While these are the most prominent two pairs of "angel towers" I have encountered, there are more. Looe Island, for example, is also situated along the Cornish coast and may provide a secondary link to Mont St Michel. Dedicated to St Michael since the early Mediaeval period, Looe island is where it is said Joseph of Arimathea landed with the Christ Child (surely a story for another time) and it even has a (very loose) connection with monkeys too (the connection between monks and monkeys is poor to begin with). Skellig Michael is an islet off the farthest flung Western coast of Ireland, now famous for being that island Luke exiles himself to in the new Star Wars. But it was again a place of deep-monkery (actual monks this time), and it is the point in Europe which is closest in proximity to the American continent, which would be quite the shortcut.

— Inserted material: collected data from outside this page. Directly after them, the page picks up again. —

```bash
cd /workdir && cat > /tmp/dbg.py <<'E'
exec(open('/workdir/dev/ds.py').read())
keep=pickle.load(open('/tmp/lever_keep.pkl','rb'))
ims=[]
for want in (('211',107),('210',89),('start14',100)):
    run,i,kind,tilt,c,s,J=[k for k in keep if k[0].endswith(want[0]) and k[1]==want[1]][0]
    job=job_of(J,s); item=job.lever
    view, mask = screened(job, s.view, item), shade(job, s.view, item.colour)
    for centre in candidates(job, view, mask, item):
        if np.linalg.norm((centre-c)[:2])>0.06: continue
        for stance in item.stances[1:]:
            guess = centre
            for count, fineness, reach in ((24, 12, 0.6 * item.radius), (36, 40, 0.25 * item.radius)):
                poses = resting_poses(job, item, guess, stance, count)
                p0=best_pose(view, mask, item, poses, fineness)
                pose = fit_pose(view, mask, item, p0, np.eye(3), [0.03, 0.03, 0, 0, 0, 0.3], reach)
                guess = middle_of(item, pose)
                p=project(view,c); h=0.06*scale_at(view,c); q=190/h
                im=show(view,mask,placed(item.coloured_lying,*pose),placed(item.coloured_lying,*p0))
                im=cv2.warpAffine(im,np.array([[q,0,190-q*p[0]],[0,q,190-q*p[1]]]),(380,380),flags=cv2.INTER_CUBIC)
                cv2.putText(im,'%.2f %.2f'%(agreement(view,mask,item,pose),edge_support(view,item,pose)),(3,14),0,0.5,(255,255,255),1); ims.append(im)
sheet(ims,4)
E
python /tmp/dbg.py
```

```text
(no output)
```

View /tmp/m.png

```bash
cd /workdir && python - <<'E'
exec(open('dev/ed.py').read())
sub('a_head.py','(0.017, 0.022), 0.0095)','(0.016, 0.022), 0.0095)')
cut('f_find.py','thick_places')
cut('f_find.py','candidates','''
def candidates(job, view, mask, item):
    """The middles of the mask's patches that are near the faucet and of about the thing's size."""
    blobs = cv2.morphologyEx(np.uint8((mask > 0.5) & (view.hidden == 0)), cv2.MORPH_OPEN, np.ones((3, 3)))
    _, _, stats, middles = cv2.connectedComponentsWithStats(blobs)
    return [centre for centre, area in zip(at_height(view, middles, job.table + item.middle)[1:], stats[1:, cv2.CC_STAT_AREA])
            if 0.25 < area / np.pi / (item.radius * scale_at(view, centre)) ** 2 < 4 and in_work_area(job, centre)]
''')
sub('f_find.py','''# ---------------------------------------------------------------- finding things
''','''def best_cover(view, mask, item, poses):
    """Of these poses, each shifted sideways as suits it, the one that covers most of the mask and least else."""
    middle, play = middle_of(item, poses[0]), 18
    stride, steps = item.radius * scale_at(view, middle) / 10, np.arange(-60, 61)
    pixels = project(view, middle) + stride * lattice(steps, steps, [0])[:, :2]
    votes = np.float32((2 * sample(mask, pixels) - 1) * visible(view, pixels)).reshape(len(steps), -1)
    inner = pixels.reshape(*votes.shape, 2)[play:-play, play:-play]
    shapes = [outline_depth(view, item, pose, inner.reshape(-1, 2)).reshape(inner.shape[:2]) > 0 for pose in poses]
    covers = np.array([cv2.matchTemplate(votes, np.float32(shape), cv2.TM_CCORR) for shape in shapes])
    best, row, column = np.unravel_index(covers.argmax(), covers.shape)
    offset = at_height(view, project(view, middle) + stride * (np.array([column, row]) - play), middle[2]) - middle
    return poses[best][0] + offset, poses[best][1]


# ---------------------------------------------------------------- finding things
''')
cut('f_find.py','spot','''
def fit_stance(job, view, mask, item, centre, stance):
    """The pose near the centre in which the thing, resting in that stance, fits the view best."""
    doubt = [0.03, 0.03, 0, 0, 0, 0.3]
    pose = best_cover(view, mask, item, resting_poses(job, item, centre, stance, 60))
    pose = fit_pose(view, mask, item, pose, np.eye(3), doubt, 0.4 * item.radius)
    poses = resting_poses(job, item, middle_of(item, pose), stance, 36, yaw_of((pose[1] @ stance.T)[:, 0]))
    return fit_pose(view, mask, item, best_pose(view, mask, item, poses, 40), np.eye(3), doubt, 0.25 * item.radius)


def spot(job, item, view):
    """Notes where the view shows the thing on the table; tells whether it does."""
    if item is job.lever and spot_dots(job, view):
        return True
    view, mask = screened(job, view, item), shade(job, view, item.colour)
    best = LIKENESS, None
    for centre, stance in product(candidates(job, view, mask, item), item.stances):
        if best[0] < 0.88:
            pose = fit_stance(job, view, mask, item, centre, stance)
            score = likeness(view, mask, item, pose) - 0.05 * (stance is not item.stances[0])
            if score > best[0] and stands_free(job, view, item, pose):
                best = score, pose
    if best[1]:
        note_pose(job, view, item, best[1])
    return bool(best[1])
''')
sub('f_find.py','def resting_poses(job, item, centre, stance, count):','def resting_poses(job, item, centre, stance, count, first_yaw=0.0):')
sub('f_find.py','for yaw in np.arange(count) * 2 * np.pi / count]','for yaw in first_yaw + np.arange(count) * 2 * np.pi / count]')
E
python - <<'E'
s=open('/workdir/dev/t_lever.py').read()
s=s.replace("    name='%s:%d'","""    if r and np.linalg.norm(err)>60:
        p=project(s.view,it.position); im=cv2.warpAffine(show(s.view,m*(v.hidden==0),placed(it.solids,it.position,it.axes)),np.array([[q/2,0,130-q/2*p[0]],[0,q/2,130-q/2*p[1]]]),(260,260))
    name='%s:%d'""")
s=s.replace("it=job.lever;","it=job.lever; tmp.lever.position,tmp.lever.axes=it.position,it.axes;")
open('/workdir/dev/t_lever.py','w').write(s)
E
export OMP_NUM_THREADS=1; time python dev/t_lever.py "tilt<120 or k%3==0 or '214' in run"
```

And although I generally think them to be discredited, it would be amiss of me at this point not to mention (hushed voices please) "leylines". For the uninitiated, "leylines" are a concept developed in Britain by the Arts & Crafts movement in the 1920s to explain the seemingly inexplicable phenomena of important spiritual monuments being built in perfectly straight axis across extreme distances of thousands of miles. In England we have "St Michael's Alignment", plotting a straight line from St Michael's Mount through Glastonbury Tor through St Edmundsbury Cathedral. Over Europe we again have "St Michael's Sword", plotting over Skellig, both mounts of St Michael, St Michael's Abbey in the Alps (pictured below) and further on to various other angelic locations across Europe and the Near East. [Click here to see a map of both these lines] Having been an obsession of mine in the covid era, I must begrudgingly admit that it has been "proven" through statistical analysis that leylines do not exist. They are (probably) merely a product of our minds seeing patterns where they don't exist (although as an aside, a common "gotcha" is that leylines are only straight on a map, not on a globe, but they are in fact "rhumb lines", not "great circles" and if you don't know what that means you shouldn't be faking any sort of cartographic prowess over anyone). However the fact that they so often have St Michael at their centre makes me think the connection isn't invalid.There's something about St Michael and straight-line connections with distant places that is true, I'm just not sure what the source of this is yet.

^St Michael's Abbey, the Italian Alps

Overall to me this is a fascinating subject which I have been struggling to pry open for years, it feels like something so natural but yet ridiculous. These supernatural connections between places connected through history and geography, woven in with the mysterious power of angels which I'm sure not even the most learned theologian really understands. A mystery which feels like it extends back into the deep mists of time, but mankind has only ever been cognisant of it at the surface-level, if anything our appreciation of it has regressed. I will surely continue to do research on the topic in the years to come.


PS: This post is the first made for the now revised "Blogging Derby" in which Maidspin, BreadIsDead and newcomer the KnowNotWhere Gazette will be publishing an article every week until only one is left standing.